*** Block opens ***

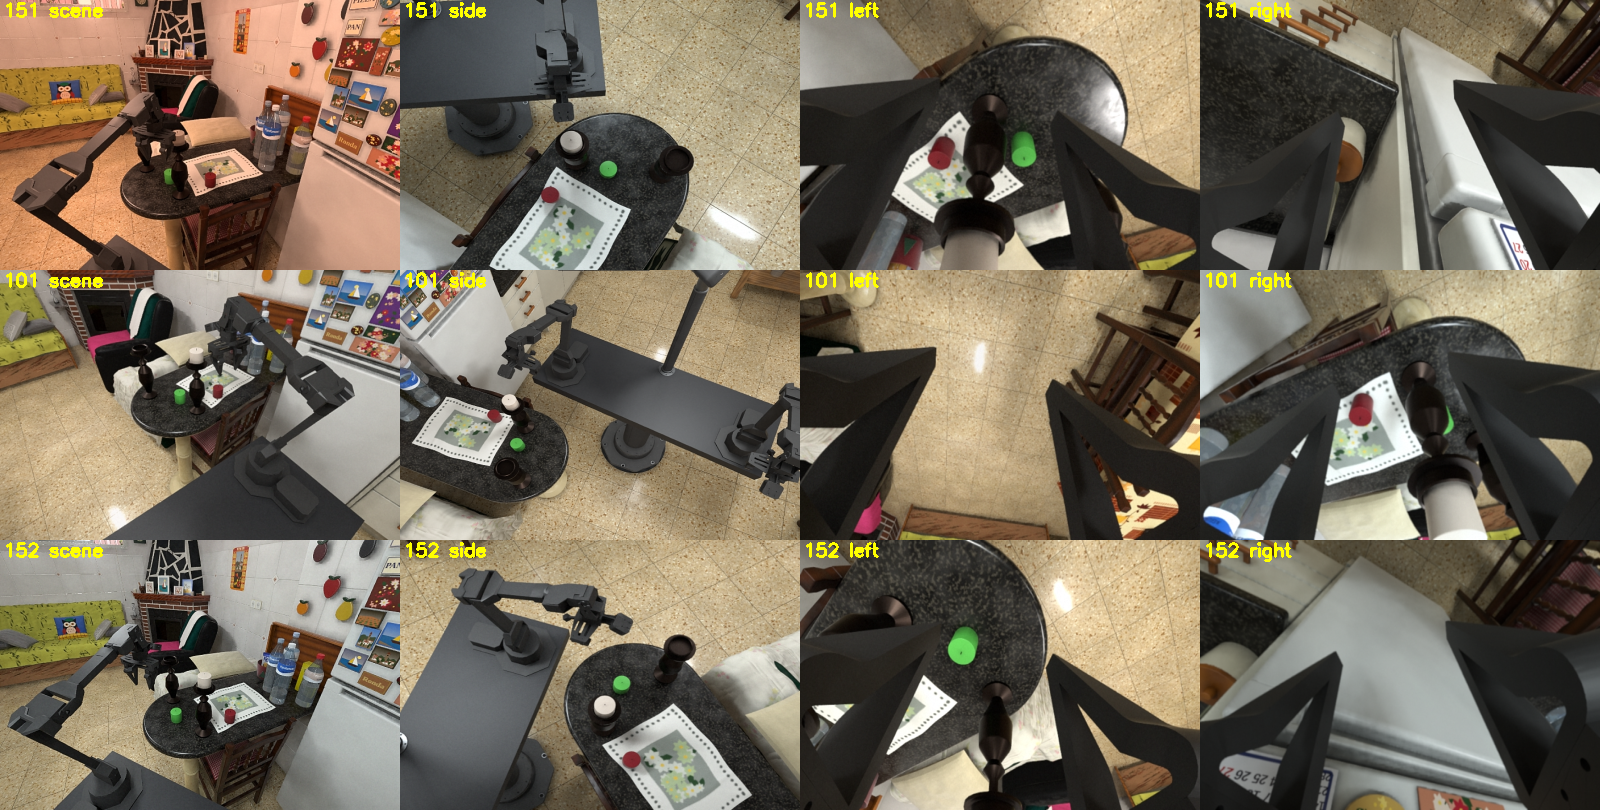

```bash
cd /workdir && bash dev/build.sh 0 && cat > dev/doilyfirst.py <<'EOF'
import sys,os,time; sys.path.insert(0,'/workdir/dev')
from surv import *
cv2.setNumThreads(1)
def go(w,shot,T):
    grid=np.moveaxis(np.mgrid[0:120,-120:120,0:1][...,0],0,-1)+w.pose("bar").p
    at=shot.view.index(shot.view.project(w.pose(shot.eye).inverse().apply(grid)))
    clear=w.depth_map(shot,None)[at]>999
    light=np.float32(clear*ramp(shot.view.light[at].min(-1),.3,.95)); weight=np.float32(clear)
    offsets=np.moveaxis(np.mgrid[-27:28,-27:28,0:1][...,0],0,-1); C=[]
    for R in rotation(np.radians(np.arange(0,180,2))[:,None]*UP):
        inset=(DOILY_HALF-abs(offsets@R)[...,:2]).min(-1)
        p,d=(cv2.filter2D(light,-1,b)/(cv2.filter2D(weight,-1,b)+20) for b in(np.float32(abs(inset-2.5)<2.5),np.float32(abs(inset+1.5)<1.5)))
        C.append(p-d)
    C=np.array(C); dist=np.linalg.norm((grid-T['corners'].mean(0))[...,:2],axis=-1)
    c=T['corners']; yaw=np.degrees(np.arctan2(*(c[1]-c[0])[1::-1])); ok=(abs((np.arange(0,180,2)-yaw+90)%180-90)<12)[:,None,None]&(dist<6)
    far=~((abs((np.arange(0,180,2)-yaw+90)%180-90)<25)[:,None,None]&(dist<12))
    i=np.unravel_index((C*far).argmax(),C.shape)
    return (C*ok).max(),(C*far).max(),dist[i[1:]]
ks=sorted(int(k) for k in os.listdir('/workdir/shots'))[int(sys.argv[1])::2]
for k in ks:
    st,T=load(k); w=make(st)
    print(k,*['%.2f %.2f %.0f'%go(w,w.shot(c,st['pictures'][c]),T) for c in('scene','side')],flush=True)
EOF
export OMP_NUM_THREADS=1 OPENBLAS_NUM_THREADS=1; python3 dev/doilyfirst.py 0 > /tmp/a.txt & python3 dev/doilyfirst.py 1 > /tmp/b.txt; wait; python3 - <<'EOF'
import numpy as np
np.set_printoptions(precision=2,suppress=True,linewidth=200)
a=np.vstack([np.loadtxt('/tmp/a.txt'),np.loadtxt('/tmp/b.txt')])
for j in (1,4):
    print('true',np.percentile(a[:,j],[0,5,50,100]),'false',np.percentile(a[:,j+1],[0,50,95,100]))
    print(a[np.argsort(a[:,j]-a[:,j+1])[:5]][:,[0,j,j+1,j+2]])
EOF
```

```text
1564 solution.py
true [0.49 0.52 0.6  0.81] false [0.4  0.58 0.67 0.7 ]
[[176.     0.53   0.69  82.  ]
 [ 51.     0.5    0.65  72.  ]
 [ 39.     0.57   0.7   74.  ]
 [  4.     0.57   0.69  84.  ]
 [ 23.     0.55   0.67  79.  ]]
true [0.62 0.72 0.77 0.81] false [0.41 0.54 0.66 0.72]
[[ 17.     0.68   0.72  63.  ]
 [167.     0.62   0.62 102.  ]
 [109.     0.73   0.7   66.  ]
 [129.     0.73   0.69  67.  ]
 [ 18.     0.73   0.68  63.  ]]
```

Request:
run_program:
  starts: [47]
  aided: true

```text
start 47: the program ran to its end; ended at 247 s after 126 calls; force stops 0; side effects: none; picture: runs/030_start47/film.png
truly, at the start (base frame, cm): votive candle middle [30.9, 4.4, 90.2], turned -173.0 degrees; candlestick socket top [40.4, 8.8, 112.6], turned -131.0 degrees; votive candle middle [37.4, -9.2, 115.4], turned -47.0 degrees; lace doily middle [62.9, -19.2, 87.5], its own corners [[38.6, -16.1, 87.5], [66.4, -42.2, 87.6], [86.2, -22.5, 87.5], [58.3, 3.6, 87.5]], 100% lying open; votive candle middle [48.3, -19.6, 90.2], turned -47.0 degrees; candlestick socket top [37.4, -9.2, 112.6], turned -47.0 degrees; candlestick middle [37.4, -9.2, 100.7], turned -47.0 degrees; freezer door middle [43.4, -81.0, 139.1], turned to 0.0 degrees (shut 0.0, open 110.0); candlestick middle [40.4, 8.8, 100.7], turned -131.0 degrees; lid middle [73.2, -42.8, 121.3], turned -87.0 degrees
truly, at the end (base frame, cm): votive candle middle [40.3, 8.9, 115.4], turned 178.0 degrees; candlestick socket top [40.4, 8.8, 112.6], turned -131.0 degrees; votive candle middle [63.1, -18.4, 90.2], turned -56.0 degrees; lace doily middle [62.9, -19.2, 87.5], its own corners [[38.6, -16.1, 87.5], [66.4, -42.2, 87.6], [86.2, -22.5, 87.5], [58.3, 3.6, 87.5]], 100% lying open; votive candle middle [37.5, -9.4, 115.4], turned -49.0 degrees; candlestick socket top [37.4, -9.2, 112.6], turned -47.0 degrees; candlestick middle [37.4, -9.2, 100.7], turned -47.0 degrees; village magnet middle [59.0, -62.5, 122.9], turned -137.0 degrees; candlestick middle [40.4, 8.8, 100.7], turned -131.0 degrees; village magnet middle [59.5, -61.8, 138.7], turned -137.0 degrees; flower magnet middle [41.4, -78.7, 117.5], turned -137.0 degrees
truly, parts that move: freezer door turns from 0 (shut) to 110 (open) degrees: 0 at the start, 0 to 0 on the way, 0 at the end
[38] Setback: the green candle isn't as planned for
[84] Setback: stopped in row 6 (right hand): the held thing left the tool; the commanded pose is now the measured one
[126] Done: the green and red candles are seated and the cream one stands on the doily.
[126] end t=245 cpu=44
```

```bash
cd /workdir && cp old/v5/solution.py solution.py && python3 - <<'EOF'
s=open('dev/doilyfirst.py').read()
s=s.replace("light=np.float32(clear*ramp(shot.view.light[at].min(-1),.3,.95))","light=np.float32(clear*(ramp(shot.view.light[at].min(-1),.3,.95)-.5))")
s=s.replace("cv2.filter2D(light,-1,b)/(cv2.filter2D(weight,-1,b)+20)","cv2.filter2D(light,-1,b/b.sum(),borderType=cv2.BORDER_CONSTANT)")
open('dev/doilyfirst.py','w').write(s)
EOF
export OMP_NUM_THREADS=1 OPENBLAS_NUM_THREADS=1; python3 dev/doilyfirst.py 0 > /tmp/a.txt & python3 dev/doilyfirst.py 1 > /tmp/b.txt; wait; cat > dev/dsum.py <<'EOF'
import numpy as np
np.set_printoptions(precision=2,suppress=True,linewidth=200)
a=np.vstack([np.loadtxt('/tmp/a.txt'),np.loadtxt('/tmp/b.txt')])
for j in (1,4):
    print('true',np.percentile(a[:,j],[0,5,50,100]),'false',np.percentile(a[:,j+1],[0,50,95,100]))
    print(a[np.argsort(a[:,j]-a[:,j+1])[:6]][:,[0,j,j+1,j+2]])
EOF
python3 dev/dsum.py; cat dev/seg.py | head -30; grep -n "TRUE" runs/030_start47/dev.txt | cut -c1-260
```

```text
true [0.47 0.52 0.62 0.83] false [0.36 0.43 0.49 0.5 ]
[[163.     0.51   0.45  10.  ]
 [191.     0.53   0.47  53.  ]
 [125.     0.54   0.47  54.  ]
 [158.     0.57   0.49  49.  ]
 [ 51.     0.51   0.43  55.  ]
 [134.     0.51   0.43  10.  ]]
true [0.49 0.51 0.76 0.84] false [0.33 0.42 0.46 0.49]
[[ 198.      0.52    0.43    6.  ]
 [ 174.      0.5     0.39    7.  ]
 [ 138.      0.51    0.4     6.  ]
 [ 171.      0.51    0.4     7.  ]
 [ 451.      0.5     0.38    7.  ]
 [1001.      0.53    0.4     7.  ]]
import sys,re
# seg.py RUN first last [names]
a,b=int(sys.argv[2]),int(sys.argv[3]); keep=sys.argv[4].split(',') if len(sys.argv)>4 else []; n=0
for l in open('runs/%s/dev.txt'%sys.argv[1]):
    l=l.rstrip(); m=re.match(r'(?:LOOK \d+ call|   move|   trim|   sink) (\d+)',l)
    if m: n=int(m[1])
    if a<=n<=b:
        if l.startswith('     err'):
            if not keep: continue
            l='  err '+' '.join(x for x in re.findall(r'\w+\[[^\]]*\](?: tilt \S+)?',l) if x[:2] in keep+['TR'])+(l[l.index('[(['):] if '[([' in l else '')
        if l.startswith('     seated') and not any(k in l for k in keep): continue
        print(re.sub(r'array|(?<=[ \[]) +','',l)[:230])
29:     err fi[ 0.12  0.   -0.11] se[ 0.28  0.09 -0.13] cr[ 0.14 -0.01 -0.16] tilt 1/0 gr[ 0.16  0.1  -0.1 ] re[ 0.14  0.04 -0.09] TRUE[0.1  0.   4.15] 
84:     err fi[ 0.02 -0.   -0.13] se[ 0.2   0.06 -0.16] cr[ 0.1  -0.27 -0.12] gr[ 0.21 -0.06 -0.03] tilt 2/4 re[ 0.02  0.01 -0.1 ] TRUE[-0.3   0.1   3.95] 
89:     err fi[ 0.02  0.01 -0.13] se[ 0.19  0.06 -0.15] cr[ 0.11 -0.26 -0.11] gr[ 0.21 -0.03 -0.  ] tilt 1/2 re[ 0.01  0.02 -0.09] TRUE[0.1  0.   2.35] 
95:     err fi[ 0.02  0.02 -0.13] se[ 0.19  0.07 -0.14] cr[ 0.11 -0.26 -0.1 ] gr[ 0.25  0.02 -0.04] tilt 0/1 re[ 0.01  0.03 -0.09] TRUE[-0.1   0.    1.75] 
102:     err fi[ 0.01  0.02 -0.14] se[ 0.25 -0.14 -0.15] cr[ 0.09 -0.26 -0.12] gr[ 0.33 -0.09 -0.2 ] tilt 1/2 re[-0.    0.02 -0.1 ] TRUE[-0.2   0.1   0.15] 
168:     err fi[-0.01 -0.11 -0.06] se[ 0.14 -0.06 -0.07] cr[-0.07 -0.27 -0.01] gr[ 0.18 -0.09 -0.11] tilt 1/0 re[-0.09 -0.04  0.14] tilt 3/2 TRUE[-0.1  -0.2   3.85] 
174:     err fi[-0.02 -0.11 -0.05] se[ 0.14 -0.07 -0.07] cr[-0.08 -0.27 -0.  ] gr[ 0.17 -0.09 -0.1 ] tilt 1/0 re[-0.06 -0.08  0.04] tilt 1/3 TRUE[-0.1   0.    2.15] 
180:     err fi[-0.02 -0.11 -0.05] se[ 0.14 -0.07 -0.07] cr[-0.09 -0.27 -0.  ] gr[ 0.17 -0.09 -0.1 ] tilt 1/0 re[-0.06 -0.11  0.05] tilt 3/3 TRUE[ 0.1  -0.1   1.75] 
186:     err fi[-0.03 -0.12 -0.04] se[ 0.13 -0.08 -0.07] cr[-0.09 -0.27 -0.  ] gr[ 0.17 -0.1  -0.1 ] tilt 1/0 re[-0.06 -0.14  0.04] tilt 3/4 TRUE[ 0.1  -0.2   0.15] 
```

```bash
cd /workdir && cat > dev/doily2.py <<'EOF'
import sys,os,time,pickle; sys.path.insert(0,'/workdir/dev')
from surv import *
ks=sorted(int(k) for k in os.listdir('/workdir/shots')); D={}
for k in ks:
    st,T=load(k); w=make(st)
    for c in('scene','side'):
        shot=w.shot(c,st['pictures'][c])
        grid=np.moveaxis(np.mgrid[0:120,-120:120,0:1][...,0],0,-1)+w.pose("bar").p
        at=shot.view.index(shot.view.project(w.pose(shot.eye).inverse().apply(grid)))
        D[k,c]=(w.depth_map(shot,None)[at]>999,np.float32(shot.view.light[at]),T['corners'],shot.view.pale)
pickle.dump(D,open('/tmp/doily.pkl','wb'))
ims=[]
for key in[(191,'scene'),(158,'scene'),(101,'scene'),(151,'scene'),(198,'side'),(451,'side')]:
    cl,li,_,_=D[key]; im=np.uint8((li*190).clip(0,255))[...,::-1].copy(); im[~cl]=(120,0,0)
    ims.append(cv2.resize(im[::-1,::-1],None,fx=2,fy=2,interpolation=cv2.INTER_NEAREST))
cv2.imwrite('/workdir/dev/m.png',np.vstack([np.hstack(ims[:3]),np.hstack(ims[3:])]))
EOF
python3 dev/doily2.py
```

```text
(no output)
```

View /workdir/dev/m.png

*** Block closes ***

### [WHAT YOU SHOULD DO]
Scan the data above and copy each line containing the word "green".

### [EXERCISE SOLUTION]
[38] Setback: the green candle isn't as planned for
[126] Done: the green and red candles are seated and the cream one stands on the doily.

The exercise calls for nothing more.